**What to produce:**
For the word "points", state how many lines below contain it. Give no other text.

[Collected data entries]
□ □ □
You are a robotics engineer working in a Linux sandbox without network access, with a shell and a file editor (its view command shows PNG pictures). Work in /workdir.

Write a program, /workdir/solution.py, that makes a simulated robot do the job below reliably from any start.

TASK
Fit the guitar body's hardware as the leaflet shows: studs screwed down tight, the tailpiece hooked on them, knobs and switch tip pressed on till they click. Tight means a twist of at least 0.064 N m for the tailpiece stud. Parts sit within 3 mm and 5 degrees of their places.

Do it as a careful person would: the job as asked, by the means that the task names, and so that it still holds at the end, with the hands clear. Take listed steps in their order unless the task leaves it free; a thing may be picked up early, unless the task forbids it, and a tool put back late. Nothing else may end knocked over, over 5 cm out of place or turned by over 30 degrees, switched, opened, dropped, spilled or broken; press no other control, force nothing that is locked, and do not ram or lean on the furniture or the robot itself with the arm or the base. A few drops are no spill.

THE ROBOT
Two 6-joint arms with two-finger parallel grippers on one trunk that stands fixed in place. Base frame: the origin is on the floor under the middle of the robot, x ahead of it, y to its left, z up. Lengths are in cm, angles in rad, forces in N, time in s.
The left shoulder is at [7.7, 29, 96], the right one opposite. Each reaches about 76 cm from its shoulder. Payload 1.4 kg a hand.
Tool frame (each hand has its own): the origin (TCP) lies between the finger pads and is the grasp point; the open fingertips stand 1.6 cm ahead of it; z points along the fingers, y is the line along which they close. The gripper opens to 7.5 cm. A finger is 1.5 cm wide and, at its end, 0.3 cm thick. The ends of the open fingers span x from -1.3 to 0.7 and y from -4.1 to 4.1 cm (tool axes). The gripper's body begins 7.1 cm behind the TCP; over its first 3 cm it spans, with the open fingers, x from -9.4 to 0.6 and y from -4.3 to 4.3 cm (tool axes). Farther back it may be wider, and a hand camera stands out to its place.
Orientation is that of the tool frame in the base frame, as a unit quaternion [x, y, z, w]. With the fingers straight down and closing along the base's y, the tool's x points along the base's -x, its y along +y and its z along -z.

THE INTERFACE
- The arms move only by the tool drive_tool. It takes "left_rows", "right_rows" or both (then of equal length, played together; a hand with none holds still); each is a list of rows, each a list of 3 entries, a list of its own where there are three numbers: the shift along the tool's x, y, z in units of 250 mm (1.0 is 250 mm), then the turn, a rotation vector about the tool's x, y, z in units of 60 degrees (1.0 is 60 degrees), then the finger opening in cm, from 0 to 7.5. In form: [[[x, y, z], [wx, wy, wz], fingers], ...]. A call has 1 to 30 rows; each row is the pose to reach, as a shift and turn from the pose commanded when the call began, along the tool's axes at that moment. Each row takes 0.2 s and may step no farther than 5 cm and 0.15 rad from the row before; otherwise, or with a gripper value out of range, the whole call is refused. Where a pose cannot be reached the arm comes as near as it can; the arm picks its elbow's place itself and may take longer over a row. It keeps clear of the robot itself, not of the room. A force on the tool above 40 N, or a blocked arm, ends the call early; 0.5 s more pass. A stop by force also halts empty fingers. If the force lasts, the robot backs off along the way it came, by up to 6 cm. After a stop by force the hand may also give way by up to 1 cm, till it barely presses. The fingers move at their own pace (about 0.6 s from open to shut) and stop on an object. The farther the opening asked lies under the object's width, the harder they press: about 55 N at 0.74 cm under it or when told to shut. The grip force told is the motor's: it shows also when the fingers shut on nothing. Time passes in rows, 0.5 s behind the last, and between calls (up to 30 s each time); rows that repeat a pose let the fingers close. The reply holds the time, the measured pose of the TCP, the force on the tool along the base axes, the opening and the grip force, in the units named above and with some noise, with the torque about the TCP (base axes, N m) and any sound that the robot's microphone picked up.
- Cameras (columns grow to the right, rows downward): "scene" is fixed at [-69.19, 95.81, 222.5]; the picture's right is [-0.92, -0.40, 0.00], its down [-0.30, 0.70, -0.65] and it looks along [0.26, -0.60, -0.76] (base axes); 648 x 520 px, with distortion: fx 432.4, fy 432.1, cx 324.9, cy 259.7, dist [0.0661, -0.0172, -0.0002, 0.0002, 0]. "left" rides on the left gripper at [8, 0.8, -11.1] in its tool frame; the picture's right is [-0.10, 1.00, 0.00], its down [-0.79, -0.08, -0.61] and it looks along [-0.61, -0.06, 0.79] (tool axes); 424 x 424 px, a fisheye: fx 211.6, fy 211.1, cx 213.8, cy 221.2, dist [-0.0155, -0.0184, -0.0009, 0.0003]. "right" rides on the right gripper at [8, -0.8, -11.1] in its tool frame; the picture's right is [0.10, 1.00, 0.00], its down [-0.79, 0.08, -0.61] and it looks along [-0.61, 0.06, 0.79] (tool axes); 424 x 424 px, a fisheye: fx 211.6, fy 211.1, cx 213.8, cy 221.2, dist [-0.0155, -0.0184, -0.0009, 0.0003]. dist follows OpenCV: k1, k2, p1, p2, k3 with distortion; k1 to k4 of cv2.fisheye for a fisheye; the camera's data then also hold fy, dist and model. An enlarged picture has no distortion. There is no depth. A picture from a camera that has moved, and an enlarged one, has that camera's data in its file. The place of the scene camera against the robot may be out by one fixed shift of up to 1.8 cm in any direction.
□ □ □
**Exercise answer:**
2